Elle considère que l’association, qui ne peut ni prétendre à la résolution du contrat, ni lui opposer une exception d’inexécution, doit payer les prestations, soit la somme totale de 25 522,19 euros, incluant les loyers impayés jusqu’au terme du contrat.
Motifs de la décision
La SAS Bodet Software sollicite la condamnation de l’association à exécuter ses obligations contractuelles. Cependant celle-ci sollicite la résolution du contrat avec effet rétroactif.
Il convient dès lors de statuer en premier lieu sur cette demande reconventionnelle de nature à influer sur l’issue de la demande principale.
Sur la demande de résolution du contrat aux torts de la SAS Bodet Software
Les contrats conclus avant l’entrée en vigueur de l’ordonnance n° 2016-131 du 10 février 2016, soit au 1er octobre 2016, demeurent soumis à la loi ancienne.
Tel est le cas du contrat litigieux qui a été conclu entre les parties le 26 mai 2016.
En application de l’article 1184 du code civil dans sa version antérieure à l’ordonnance n°2016-131 du 10 février 2016, la condition résolutoire est toujours sous-entendue dans les contrats synallagmatiques, pour le cas où l’une des deux parties ne satisfera point à son engagement. Dans ce cas, le contrat n’est point résolu de plein droit. La partie envers laquelle l’engagement n’a point été exécuté, a le choix ou de forcer l’autre à l’exécution de la convention lorsqu’elle est possible, ou d’en demander la résolution avec dommages et intérêts.
La résolution doit être demandée en justice et il peut être accordé au défendeur un délai selon les circonstances.
En l’espèce, le contrat conclu le 26 mai 2016 entre la SAS Bodet Software et l’association Kroc Can prévoit la fourniture par le vendeur des logiciels suivants : Kelio pro 100 salariés, Kelio HR assistance 100 salariés, Kelio planification, ainsi qu’une licence cinq utilisateurs, une interface Web (intranet exploitation groupe 10 P), et plusieurs prestations de formation (Kelio pro, planification +, intranet, HR assistant et gest. Temps activité).
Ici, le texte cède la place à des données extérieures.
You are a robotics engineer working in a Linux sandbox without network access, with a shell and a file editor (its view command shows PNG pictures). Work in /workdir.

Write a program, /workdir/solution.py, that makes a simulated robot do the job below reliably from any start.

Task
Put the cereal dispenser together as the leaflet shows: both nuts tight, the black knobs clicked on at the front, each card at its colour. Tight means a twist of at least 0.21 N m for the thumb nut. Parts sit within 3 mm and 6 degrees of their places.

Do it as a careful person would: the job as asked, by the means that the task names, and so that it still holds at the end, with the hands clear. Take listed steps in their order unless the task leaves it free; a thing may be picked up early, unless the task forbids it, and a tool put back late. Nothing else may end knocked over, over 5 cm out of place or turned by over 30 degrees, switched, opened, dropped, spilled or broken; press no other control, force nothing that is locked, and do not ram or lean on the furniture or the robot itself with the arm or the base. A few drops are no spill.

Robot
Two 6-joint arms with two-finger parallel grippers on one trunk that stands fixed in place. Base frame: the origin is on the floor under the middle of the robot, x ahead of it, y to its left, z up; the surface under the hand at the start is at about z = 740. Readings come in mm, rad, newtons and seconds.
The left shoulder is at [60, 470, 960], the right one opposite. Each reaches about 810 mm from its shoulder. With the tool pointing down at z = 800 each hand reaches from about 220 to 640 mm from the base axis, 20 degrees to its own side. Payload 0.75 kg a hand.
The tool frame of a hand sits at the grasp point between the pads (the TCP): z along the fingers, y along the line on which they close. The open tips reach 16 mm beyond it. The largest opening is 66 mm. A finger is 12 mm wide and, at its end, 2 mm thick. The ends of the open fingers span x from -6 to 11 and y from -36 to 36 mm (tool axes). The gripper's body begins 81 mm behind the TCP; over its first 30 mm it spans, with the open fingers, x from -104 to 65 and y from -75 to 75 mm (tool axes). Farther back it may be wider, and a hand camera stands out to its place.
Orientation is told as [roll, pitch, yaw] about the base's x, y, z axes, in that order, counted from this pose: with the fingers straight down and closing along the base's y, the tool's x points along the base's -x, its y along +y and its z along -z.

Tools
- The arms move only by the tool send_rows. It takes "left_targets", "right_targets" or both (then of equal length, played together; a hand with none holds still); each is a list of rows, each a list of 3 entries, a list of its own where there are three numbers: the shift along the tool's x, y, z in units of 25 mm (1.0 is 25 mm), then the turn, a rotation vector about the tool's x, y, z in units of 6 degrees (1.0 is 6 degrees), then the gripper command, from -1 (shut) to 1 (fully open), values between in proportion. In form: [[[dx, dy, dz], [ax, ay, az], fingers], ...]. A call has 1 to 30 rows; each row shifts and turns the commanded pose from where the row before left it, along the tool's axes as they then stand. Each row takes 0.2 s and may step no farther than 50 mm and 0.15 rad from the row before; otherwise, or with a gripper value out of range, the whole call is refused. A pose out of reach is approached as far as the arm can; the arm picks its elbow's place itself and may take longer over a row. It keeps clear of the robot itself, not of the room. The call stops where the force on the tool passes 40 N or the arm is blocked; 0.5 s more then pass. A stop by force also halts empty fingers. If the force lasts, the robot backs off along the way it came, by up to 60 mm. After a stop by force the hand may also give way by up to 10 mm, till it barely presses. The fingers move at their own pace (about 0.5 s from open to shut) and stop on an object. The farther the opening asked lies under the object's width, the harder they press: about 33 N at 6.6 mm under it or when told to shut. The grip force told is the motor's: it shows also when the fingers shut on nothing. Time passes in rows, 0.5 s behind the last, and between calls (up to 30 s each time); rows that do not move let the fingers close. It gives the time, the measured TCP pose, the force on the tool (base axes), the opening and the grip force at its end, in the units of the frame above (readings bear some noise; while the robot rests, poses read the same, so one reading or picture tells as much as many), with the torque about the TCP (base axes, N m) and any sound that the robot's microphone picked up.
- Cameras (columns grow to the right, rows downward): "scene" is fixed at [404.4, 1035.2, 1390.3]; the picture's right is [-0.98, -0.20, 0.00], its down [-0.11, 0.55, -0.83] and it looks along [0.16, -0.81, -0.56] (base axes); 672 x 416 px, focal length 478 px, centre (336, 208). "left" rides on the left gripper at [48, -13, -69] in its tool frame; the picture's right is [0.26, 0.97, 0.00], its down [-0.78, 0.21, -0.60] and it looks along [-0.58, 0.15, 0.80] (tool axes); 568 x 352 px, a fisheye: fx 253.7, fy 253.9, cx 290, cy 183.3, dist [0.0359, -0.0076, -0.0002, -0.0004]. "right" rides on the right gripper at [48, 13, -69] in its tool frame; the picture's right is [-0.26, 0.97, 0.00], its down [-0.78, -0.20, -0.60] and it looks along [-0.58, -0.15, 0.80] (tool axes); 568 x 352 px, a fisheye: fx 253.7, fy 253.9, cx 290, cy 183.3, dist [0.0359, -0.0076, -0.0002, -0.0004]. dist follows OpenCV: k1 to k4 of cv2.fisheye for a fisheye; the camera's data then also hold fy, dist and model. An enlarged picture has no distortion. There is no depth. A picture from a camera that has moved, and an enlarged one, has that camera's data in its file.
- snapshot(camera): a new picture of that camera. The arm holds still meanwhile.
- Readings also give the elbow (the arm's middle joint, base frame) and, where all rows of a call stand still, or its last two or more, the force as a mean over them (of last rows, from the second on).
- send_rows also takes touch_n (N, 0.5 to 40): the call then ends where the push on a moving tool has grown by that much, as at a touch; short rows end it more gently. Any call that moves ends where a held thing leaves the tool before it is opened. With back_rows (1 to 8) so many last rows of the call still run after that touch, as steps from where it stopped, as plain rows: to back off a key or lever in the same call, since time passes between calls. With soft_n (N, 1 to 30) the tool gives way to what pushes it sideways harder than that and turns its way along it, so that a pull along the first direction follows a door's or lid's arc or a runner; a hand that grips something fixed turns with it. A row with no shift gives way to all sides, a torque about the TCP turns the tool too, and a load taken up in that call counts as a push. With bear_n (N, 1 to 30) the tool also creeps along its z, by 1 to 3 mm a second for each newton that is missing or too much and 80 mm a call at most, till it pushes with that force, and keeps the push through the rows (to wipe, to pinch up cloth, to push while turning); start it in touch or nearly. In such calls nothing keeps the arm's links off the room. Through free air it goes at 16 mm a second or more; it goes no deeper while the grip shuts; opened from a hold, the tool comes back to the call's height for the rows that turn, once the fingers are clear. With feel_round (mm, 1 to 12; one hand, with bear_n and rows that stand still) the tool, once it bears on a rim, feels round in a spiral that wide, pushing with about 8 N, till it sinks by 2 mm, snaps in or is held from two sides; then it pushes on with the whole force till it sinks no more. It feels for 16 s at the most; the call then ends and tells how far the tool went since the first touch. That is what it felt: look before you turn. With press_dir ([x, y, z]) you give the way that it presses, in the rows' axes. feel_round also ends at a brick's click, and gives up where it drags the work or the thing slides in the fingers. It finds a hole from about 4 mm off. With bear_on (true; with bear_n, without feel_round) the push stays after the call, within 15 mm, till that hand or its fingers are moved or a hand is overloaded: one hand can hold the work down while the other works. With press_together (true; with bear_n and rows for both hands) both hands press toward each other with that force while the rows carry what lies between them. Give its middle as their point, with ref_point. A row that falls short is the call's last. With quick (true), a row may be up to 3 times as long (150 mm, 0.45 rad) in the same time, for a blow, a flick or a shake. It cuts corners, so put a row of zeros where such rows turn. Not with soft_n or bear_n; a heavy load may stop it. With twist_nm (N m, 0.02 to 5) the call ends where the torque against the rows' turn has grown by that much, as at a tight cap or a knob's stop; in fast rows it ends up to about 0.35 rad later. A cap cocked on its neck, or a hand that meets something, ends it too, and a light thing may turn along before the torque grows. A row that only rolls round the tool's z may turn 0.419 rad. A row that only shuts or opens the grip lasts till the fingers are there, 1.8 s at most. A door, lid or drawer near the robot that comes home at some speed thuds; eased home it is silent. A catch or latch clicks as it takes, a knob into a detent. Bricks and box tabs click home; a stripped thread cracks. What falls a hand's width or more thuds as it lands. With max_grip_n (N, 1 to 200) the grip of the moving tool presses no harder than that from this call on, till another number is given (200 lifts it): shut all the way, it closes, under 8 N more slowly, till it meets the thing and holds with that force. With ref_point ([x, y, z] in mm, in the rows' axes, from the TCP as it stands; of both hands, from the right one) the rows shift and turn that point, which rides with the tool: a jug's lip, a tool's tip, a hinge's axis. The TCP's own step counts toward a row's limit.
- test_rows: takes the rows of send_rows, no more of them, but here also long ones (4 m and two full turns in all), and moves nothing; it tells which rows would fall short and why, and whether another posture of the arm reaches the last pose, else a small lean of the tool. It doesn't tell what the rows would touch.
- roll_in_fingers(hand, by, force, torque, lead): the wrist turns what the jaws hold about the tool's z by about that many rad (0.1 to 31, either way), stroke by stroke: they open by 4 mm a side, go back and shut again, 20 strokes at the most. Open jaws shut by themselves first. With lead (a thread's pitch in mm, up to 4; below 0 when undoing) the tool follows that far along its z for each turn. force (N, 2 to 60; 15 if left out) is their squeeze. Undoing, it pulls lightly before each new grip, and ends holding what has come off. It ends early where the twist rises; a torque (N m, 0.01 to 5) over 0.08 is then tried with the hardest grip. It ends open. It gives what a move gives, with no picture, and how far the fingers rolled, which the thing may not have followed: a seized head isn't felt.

Les prestations 'matériels’ sont facturées 2 208 euros, et les formation conventionnées 7 176 euros. S’y ajoute un loyer mensuel de 413,80 euros TTC.
Les prestations/matériels sont ainsi définies par le contrat :
— audit sur site Kelio one pro : 'audit du réglementaire et analyse fonctionnelle préparatoire au paramétrage du logiciel avec votre service ressources humaines, préparation du déploiement informatique et validation de la plateforme technique avec votre service informatique, préparation à l’installation des terminaux de badgage avec votre service technique et rédaction d’un rapport d’audit inclus dans la prestation’ ;
— installation Kelio pro : 'installation et configuration du logiciel sur PC, test de fonctionnement, forfait hors taxes’ ;
— installation interface/paie : 'prestation d’installation de l’interface paie'.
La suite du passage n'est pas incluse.